Hairy rufous greenhood

Scientific classification
- Kingdom: Plantae
- Clade: Tracheophytes
- Clade: Angiosperms
- Clade: Monocots
- Order: Asparagales
- Family: Orchidaceae
- Subfamily: Orchidoideae
- Tribe: Cranichideae
- Genus: Pterostylis
- Species: P. ciliata
- Binomial name: Pterostylis ciliata M.A.Clem. & D.L.Jones
- Synonyms: Oligochaetochilus ciliata Szlach. orth. var.; Oligochaetochilus ciliatus (M.A.Clem. & D.L.Jones) Szlach.;

= Pterostylis ciliata =

- Genus: Pterostylis
- Species: ciliata
- Authority: M.A.Clem. & D.L.Jones
- Synonyms: Oligochaetochilus ciliata Szlach. orth. var., Oligochaetochilus ciliatus (M.A.Clem. & D.L.Jones) Szlach.

Species of orchid

Pterostylis ciliata, commonly known as hairy rufous greenhood, tall rusthood or hairy rustyhood is a plant in the orchid family Orchidaceae and is endemic to the south-west of Western Australia. It has a relatively large rosette of leaves at its base and up to eight or more green and brown flowers which lean forward and have a small, fleshy, insect-like labellum covered with hairs.

==Description==
Pterostylis ciliata, is a terrestrial, perennial, deciduous, herb with an underground tuber.

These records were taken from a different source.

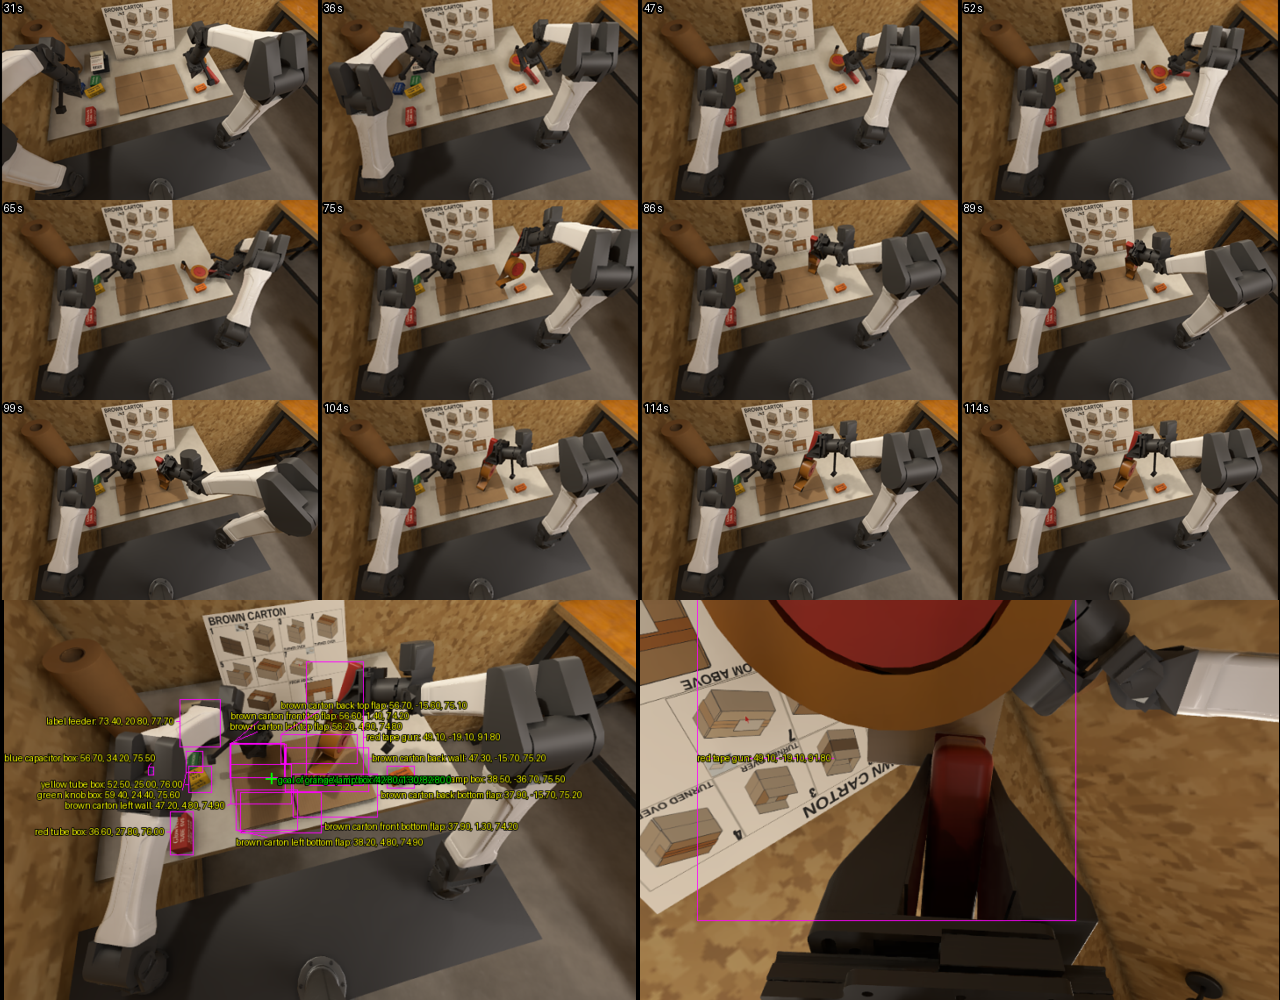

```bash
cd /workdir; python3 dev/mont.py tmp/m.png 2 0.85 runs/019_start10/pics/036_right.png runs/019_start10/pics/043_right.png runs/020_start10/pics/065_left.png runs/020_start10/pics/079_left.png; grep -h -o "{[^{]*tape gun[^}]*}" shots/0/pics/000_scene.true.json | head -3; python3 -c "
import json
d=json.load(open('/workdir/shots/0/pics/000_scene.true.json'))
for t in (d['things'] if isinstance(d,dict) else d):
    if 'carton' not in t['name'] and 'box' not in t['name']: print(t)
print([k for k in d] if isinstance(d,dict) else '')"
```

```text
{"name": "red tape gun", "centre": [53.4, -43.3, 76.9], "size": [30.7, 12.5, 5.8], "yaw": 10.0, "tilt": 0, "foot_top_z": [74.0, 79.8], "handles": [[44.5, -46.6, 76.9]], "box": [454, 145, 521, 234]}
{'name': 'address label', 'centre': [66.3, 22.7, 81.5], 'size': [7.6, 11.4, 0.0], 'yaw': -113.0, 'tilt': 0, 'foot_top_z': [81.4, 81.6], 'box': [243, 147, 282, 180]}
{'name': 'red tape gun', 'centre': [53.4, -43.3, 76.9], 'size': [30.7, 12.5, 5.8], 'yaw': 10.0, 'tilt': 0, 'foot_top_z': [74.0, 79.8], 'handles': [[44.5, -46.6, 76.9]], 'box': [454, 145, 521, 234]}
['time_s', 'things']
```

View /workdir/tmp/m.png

It has a rosette of between four and eight leaves 20-35 mm long and 7-12 mm wide. Flowering plants have a rosette at the base of the flowering spike but the leaves are usually withered by flowering time. Between two and eight or more green, brown and white, hairy flowers with translucent panels and 15-20 mm long, 8-9 mm wide are borne on a flowering spike 100-220 mm tall. The flowers lean forward and there are a small number of stem leaves wrapped around the flowering spike. The dorsal sepal and petals form a hood or "galea" over the column with the dorsal sepal having a narrow tip 8-10 mm long. The lateral sepals turn downwards, are wider than the galea and suddenly taper to narrow tips 10-16 mm long which turn forward. The labellum is fleshy, green, brown and insect-like, 4-5 mm long, about 2 mm wide and covered with many long and short hairs. Flowering occurs from September to November.

==Taxonomy and naming==
Pterostylis ciliata was first formally described in 1989 by Mark Clements and David Jones from a specimen collected near the Brookton Highway and the description was published in Australian Orchid Research. The specific epithet (ciliata) is derived from the Latin word cilium meaning "eyelash" referring to the hairs on the labellum.

==Distribution and habitat==
Hairy rufous greenhood grows in woodland and shrubland and is common in wandoo woodland. It occurs between Beverley and Esperance, sometimes as far north as Kalgoorlie, in the Avon Wheatbelt, Esperance Plains, Jarrah Forest, Mallee and Murchison biogeographic regions.

==Conservation==
Pterostylis ciliata is classified as "not threatened" by the Western Australian Government Department of Parks and Wildlife.